My father raised me to cherish and protect free speech, but the very liberty that free speech was designed to protect is at stake when it is used to spread venom and incite violence. Just as it is universally recognized that shouting fire in a crowded theater is dangerous and should be prohibited, so, too, must we now recognize that rampant online incitement is a danger that must be reckoned with immediately, before more innocent people end up as victims.

The companies who’ve turned social media platforms into very big business argue, and rightly so, that monitoring each post is nearly impossible, that permitting users the freedom of expression is essential, that there are already steps in place to combat hate speech. All that is true. But something new is happening today, and what Facebook, Twitter and the others must realize is that the question of incitement on social media isn’t just a logistical or financial question but, first and foremost, a moral one.

This wave of terrorism is different from anything we’ve seen, involving not terrorists recruited by shadowy organizations but ordinary young men and women inspired by hateful and bloody messages they see online to take matters and blades into their own hands. Just as many of us now argue that we should hold gun manufacturers responsible for the devastation brought about by their products, we should demand the same of social media platforms, now being used as sources of inspiration and instruction for murderers.

One immediate solution is to remove blatant incitement without waiting for formal complaints — it’s one thing to express a political opinion, even one that supports violent measures, and another to publish a how-to chart designed to train and recruit future terrorists. To that end, an Israeli nonprofit took legal actionagainst Facebook earlier this week, demanding that the company do more to monitor and remove unacceptable content. My family joined the lawsuit as plaintiffs. Still, I believe that any truly successful effort to curb the culture of hate on social media must come from the companies themselves.
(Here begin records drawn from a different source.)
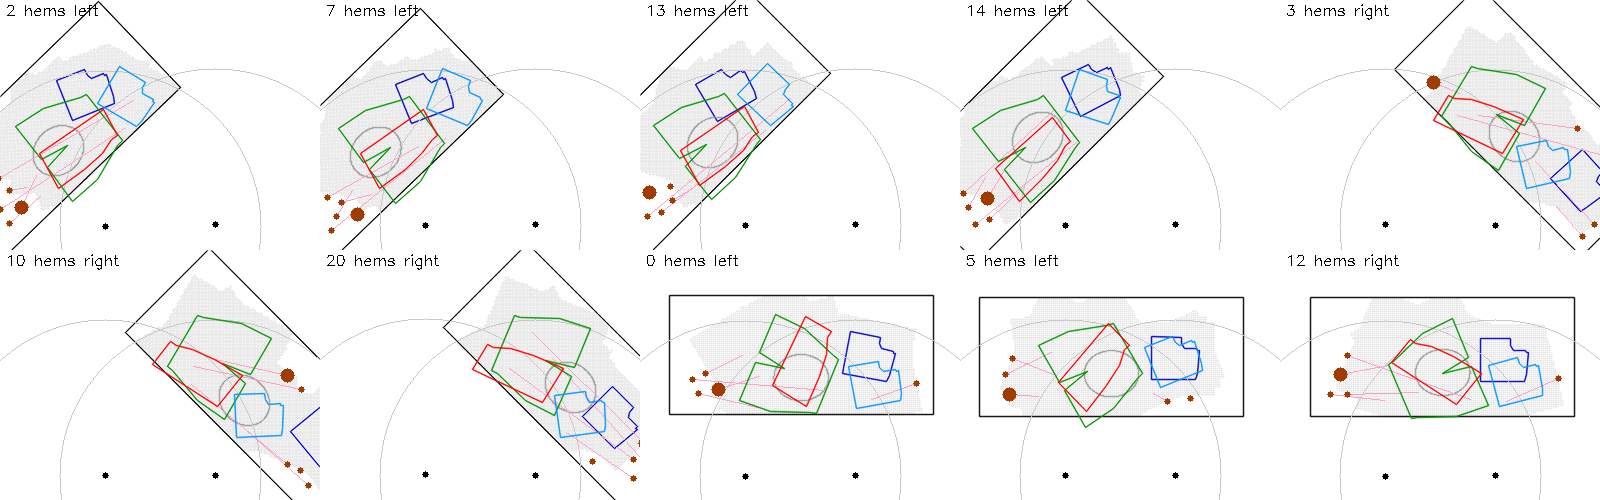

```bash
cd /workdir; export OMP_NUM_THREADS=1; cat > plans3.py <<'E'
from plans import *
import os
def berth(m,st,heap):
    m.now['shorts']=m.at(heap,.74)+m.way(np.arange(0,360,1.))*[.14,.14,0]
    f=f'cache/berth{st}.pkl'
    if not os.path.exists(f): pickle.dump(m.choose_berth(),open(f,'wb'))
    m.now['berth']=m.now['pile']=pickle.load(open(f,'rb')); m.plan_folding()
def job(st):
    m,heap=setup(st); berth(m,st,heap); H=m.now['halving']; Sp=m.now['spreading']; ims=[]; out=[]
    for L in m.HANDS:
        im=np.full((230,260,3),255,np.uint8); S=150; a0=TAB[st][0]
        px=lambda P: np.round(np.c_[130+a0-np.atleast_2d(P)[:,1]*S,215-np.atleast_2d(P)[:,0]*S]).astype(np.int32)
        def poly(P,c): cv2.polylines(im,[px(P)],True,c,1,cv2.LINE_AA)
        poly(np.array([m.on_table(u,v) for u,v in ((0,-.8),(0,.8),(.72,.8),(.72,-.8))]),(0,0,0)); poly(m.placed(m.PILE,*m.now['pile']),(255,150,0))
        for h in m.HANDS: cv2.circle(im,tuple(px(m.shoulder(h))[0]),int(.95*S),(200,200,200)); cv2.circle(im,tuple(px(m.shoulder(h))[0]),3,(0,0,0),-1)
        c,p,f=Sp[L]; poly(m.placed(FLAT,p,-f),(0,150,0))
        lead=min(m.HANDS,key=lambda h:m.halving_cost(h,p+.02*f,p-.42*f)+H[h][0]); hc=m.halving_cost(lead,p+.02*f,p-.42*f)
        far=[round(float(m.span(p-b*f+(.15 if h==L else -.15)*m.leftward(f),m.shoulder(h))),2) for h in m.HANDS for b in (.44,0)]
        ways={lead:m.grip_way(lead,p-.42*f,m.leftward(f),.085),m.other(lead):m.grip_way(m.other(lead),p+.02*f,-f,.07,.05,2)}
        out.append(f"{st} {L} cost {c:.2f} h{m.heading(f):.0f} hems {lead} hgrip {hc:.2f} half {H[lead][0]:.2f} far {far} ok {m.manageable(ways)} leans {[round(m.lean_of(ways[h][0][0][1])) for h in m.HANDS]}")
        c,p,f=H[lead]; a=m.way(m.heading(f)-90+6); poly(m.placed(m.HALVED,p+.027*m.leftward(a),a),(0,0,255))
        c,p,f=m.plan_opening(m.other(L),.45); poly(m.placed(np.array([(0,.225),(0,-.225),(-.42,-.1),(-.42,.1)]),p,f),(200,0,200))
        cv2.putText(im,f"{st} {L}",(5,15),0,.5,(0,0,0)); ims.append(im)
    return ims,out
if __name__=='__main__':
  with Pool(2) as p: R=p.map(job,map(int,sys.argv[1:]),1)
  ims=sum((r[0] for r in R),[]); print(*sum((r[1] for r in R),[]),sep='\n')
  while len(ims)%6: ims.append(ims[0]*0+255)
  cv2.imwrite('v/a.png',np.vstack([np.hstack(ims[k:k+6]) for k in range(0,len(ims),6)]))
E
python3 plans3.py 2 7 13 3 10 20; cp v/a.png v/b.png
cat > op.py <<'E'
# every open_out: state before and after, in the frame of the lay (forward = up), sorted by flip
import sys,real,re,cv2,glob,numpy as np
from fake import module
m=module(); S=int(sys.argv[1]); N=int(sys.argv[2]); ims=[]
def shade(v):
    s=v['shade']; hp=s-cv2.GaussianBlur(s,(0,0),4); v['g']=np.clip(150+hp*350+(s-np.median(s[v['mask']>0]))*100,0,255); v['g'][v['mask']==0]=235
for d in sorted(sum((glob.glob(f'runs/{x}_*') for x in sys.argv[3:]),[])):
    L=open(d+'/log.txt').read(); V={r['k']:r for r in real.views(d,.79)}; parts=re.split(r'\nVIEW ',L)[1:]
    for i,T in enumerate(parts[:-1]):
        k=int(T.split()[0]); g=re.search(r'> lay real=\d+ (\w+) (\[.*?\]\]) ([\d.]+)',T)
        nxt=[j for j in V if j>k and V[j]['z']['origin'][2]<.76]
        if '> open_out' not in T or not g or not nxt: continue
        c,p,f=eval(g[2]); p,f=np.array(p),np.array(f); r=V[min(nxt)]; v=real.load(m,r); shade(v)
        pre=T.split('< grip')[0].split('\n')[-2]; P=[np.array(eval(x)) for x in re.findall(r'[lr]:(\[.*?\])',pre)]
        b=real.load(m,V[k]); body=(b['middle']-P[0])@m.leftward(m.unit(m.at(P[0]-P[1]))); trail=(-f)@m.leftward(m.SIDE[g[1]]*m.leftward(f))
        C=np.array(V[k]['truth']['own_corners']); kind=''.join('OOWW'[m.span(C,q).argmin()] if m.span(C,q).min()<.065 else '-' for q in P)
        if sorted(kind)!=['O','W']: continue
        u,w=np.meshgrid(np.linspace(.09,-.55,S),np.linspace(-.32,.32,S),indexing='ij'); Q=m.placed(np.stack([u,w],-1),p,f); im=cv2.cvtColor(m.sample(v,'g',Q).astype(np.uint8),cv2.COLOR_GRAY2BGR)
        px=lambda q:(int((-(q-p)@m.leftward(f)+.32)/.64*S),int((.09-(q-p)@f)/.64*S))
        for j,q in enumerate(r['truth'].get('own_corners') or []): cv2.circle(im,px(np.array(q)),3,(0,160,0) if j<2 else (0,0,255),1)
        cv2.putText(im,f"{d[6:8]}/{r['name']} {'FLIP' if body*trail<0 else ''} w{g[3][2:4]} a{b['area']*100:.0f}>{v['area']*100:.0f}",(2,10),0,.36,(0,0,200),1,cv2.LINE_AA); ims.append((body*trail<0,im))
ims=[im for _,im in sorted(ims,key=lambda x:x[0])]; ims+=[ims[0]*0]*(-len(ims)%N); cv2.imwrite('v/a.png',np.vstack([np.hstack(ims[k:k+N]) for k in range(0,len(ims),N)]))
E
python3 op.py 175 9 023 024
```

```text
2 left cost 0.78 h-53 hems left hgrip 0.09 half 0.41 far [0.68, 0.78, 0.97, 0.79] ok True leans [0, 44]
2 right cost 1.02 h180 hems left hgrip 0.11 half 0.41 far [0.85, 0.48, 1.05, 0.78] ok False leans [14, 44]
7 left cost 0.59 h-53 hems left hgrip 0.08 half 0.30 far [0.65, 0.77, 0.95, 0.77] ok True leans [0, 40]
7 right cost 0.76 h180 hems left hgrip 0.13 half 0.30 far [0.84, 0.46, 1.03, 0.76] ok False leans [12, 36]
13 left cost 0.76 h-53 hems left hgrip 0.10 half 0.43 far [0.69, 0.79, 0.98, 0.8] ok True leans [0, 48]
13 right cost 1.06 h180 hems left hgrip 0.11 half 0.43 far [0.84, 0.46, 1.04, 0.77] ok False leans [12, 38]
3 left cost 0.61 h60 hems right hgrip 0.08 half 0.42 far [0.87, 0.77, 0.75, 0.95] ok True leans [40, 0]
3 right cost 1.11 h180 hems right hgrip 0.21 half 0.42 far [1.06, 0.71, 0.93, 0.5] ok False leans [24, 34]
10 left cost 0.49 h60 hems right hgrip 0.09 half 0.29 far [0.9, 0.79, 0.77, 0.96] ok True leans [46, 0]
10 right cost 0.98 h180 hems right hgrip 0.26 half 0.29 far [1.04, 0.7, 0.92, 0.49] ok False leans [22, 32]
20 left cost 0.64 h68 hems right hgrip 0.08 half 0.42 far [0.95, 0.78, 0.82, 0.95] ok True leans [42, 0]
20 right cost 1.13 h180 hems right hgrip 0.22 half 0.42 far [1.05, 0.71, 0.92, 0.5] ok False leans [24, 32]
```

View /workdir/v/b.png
Companies can become more active in combating hate. The popular social networking site Reddit, for example, not only banned specific types of unacceptable content — such as a group encouraging rape — but it also engaged specific user groups in dialogue, a simple act of civility that succeeded in curbing the worst rhetoric. Companies can and must work harder — using all the tools at their disposal — to create an online culture that does not tolerate violence and hate.

Sadly, for my father, it’s too late: Two weeks after the attack, he succumbed to his wounds. When they heard the news of his passing, many of his friends — Christians, Muslims, Jews — posted his favorite photo on their social media channels. It shows an Arab and an Israeli boy, their arms around each other, while the text around them spells simply “coexist.”

Micah Lakin Avni is chief executive of the Peninsula Group Ltd., a commercial finance company based in Tel Aviv.